第三種是人機協作的修整能力。AI的輸出通常不是終點,而是中間材料。創作者應學會重新剪接、局部重生、加上呼吸、調整停頓、疊加空間感、與背景音樂協調,甚至必要時自己補錄一小段。也就是說,最成熟的創作方式往往不是「全交給 AI」,而是把AI視為能夠快速產生候選版本的合作系統。
在這個意義上,AI人聲並沒有讓創作者退場,反而要求創作者進一步升級。你不只是文字作者,也不只是工具操作者,而是角色聲音的設計者與總調度者。
九、本章小結:人聲不是被合成而已,而是被重新定義
總結本章,我們可以說,AI人聲技術的核心,不只是把文字轉成可聽見的語音,而是透過神經網路,學習人類語音中的多層次結構,尤其是韻律、呼吸、節奏、重音與情緒曲線等,使聲音不只具有可辨識性,也具有角色感與敘事感。再進一步,透過聲紋提取與 voice cloning,AI甚至能夠把某種音色身份抽取成可被調用的模型特徵,讓創作者在授權合理的前提下,更自由地進行角色聲音設計。
但我們也同時看到,AI人聲的價值並不在於它完全取代真人,而在於它改變了創作的組織方式。它讓聲音選角、角色分配、多語切換與多角色實驗變得更可行,卻也使創作者更需要具備精細的聽覺判斷與表演理解。真正的關鍵不再是「AI能不能說話」,而是「創作者能不能讓這些說話變成角色、變成場景、變成戲」。

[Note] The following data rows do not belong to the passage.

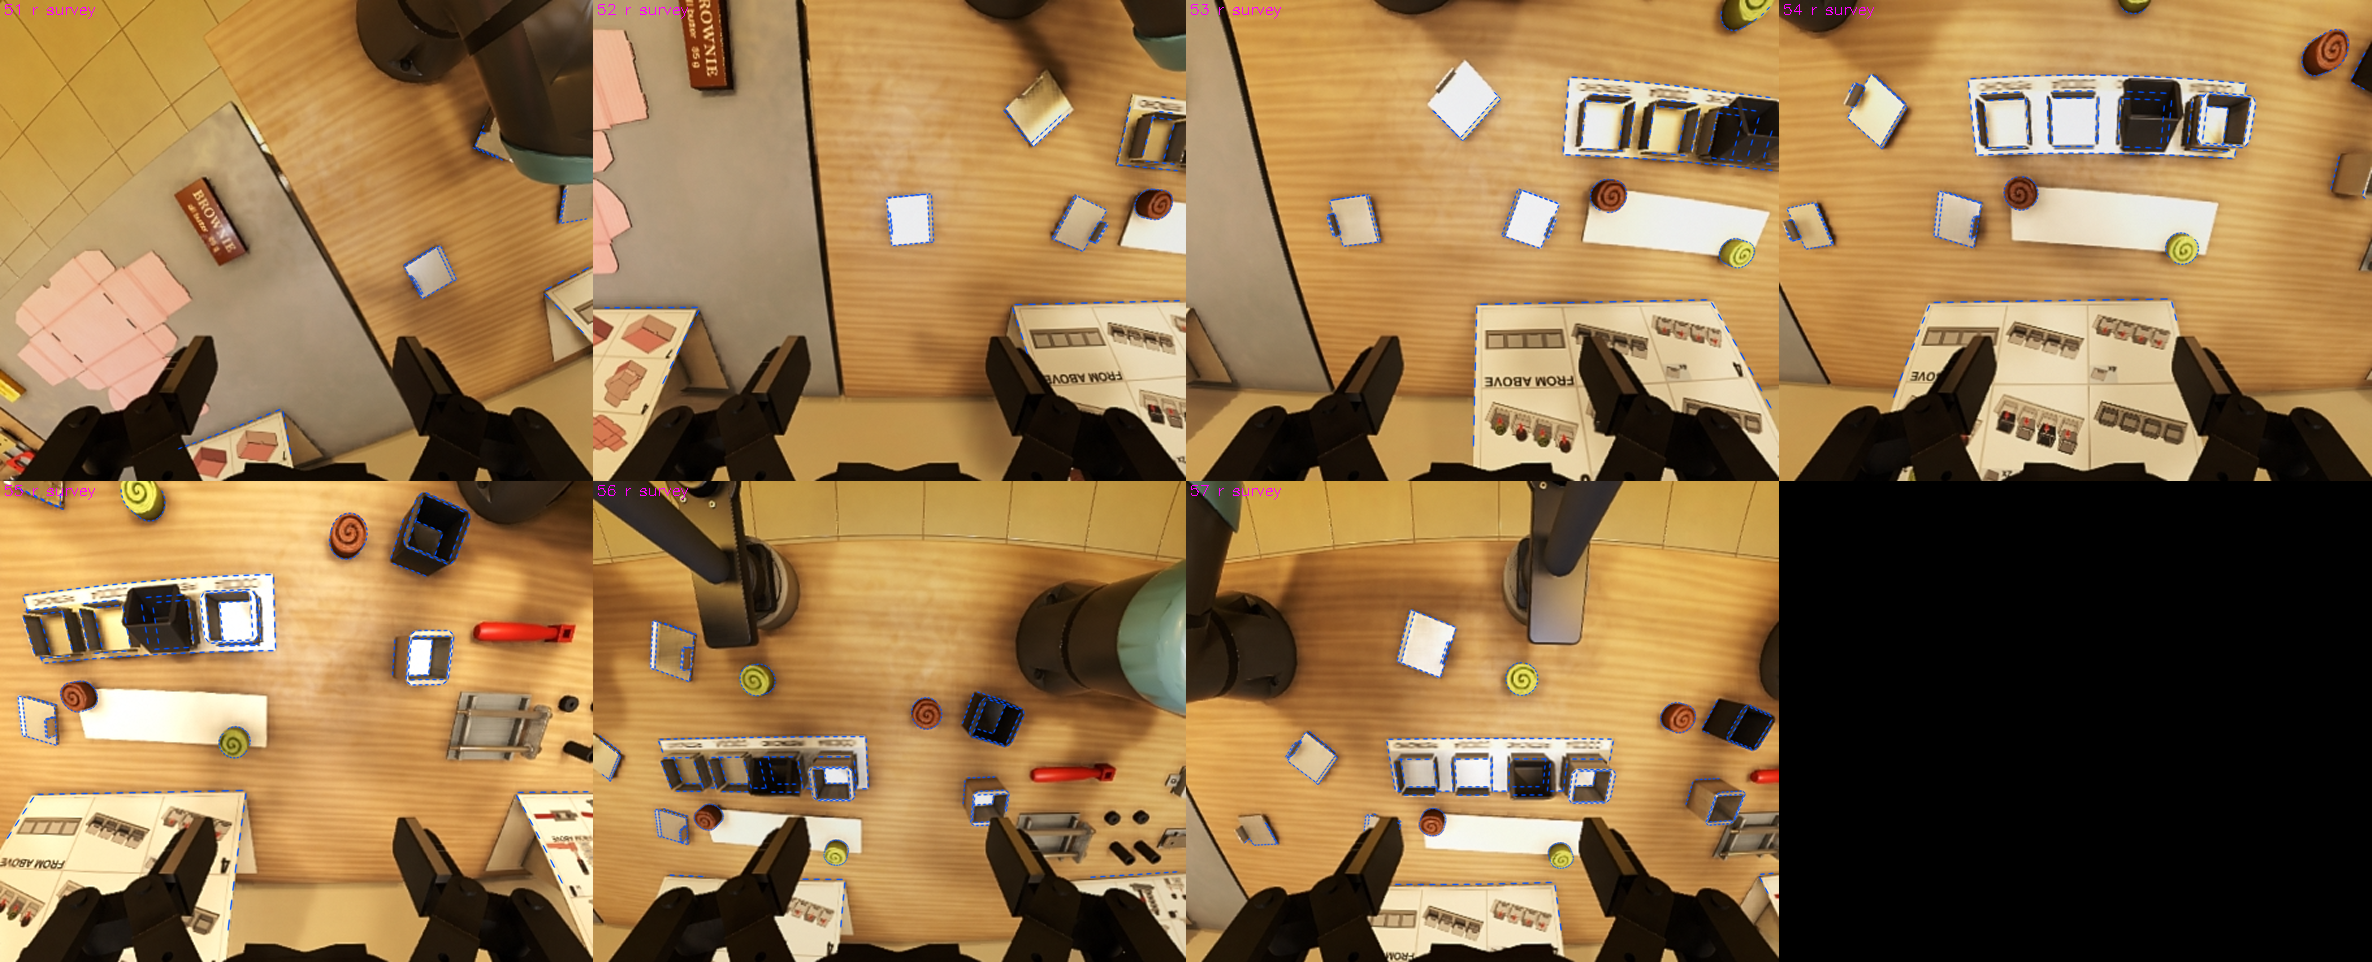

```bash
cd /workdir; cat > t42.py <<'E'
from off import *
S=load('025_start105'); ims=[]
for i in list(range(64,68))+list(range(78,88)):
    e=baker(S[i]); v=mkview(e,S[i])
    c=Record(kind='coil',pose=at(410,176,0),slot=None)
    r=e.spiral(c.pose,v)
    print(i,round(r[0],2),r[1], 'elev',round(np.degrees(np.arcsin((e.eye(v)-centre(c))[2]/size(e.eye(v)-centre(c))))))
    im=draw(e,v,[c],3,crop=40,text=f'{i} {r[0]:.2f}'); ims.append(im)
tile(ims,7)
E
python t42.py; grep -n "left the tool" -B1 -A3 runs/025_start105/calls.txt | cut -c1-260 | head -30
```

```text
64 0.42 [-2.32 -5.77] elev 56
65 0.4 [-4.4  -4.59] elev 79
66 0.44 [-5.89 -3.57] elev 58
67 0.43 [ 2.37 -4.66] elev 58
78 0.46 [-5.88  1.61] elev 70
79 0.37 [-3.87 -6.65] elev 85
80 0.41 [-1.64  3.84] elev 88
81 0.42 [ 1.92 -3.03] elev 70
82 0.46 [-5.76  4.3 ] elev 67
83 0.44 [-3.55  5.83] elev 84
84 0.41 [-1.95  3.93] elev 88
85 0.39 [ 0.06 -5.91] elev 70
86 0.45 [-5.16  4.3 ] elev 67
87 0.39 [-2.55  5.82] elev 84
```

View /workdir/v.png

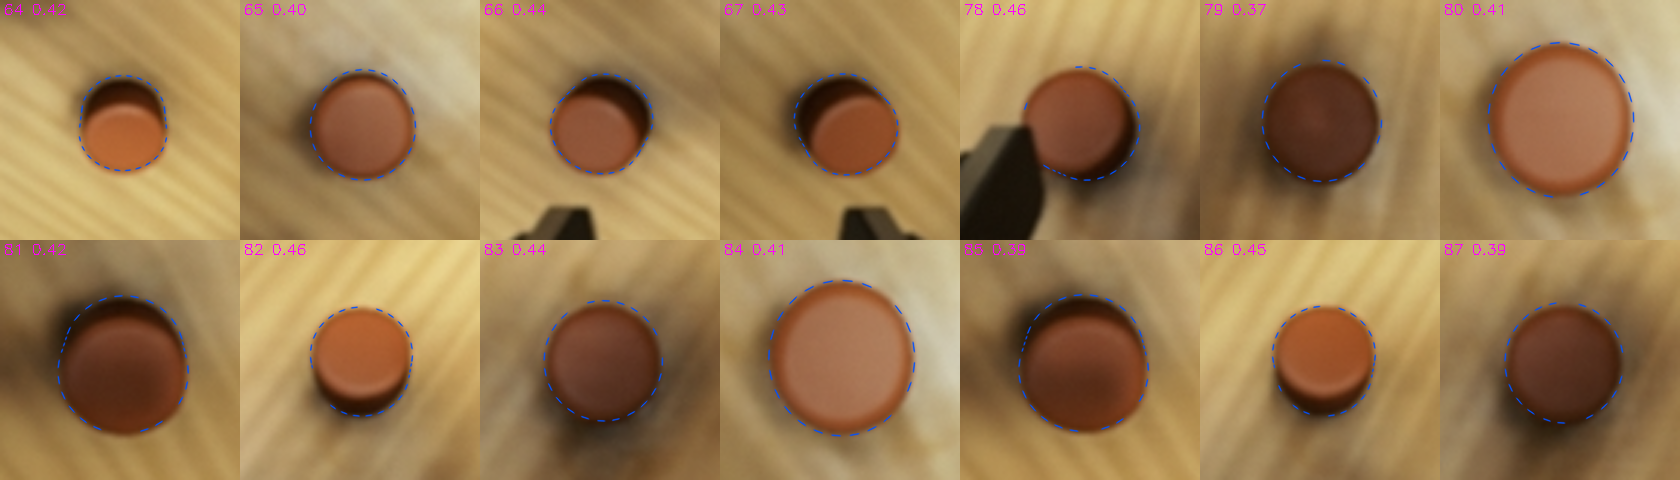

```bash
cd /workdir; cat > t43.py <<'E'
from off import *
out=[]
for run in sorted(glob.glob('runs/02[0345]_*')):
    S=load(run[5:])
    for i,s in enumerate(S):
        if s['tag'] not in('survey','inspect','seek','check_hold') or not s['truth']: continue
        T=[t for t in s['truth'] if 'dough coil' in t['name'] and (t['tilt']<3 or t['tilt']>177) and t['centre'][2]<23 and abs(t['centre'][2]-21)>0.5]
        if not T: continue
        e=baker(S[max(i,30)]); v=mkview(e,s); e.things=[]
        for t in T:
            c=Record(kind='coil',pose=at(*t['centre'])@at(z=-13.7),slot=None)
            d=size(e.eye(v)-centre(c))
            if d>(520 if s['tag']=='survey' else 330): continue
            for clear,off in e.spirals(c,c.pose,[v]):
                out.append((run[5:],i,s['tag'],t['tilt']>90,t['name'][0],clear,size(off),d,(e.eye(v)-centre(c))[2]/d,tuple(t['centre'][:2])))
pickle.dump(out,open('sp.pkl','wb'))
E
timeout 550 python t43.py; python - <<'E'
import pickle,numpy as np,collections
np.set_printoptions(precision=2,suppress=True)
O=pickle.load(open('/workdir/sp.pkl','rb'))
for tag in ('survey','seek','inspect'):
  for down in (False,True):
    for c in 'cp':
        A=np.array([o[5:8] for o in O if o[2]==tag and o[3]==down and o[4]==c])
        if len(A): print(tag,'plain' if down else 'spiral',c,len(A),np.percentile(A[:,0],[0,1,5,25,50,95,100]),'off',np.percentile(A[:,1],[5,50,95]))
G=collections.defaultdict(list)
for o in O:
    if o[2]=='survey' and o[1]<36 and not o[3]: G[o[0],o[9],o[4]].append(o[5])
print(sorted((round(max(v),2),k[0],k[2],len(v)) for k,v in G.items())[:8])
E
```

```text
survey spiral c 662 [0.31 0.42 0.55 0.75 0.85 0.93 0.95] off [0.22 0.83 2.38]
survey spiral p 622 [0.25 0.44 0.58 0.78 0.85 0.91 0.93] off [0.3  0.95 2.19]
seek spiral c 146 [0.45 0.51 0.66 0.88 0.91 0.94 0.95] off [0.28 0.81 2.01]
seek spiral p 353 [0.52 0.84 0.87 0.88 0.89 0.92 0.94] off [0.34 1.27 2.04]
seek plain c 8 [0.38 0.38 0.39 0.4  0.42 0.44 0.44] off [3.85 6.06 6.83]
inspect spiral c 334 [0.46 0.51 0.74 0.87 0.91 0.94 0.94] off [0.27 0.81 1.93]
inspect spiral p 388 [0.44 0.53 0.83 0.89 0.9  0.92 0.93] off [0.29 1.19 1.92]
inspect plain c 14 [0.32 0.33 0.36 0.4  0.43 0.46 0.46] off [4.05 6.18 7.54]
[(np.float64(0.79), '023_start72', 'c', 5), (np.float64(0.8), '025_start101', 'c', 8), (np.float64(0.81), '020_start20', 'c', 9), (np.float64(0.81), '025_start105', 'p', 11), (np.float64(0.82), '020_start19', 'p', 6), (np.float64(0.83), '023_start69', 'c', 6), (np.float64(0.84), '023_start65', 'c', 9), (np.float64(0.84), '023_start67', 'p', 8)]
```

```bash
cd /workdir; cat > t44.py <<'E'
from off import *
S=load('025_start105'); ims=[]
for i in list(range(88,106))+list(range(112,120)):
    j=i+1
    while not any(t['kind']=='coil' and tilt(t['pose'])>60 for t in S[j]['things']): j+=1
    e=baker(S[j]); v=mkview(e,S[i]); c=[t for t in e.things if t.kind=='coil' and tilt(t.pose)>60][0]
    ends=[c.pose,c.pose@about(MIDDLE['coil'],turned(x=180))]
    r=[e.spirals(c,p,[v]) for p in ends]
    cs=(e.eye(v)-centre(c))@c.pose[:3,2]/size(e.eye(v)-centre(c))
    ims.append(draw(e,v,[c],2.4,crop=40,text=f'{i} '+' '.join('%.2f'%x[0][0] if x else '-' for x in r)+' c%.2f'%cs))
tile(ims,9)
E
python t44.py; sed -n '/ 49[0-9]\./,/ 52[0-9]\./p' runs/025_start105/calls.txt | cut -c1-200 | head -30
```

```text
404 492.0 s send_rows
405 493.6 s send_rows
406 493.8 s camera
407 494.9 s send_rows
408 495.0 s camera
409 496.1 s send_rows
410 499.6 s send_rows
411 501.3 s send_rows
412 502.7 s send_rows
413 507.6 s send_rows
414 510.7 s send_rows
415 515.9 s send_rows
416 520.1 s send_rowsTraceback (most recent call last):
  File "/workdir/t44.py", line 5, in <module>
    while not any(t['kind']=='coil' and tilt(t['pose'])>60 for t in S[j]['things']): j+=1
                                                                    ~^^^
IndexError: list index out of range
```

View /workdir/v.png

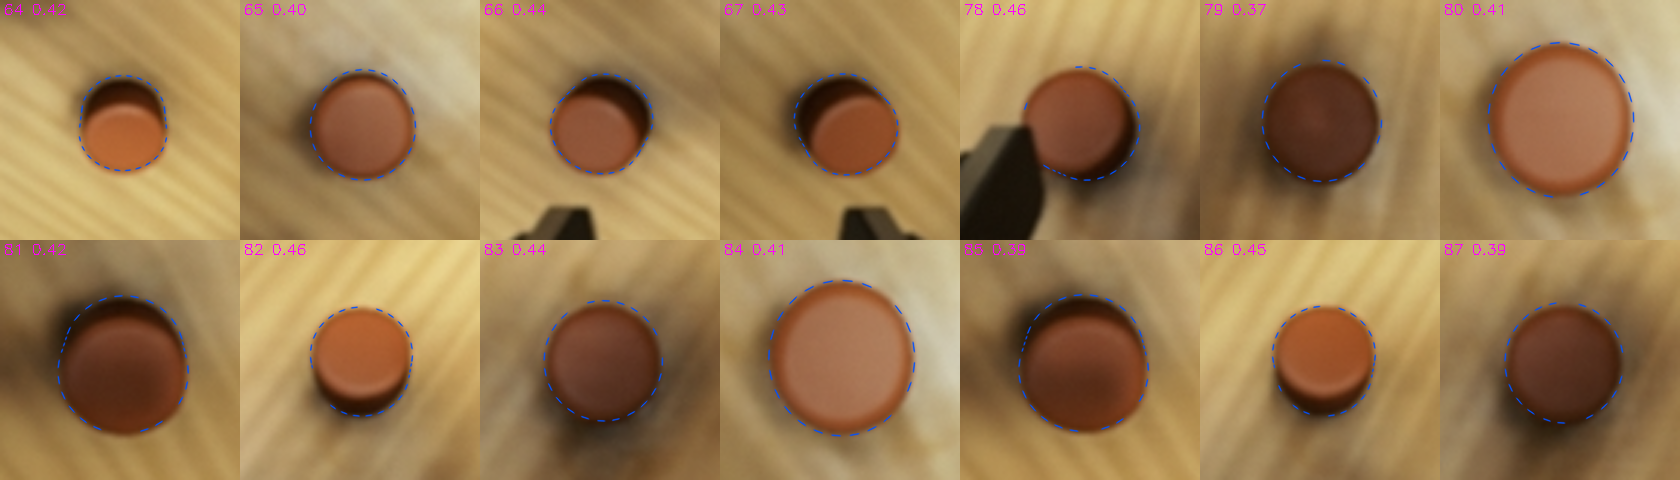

從這裡出發,下一章將把焦點從人聲移向另一個與情緒高度相關的元素:音樂。我們將討論AI如何將旋律、節奏、風格與情緒之間的關係數據化,並進一步生成配樂。若人聲是角色的靈魂外露,那麼音樂往往就是敘事中的情感氣候。理解AI音樂,將使我們更清楚地看見:在生成式得創作中,情緒不只是感受,它也可以是一種可被建模、可被操演、可被選擇的結構。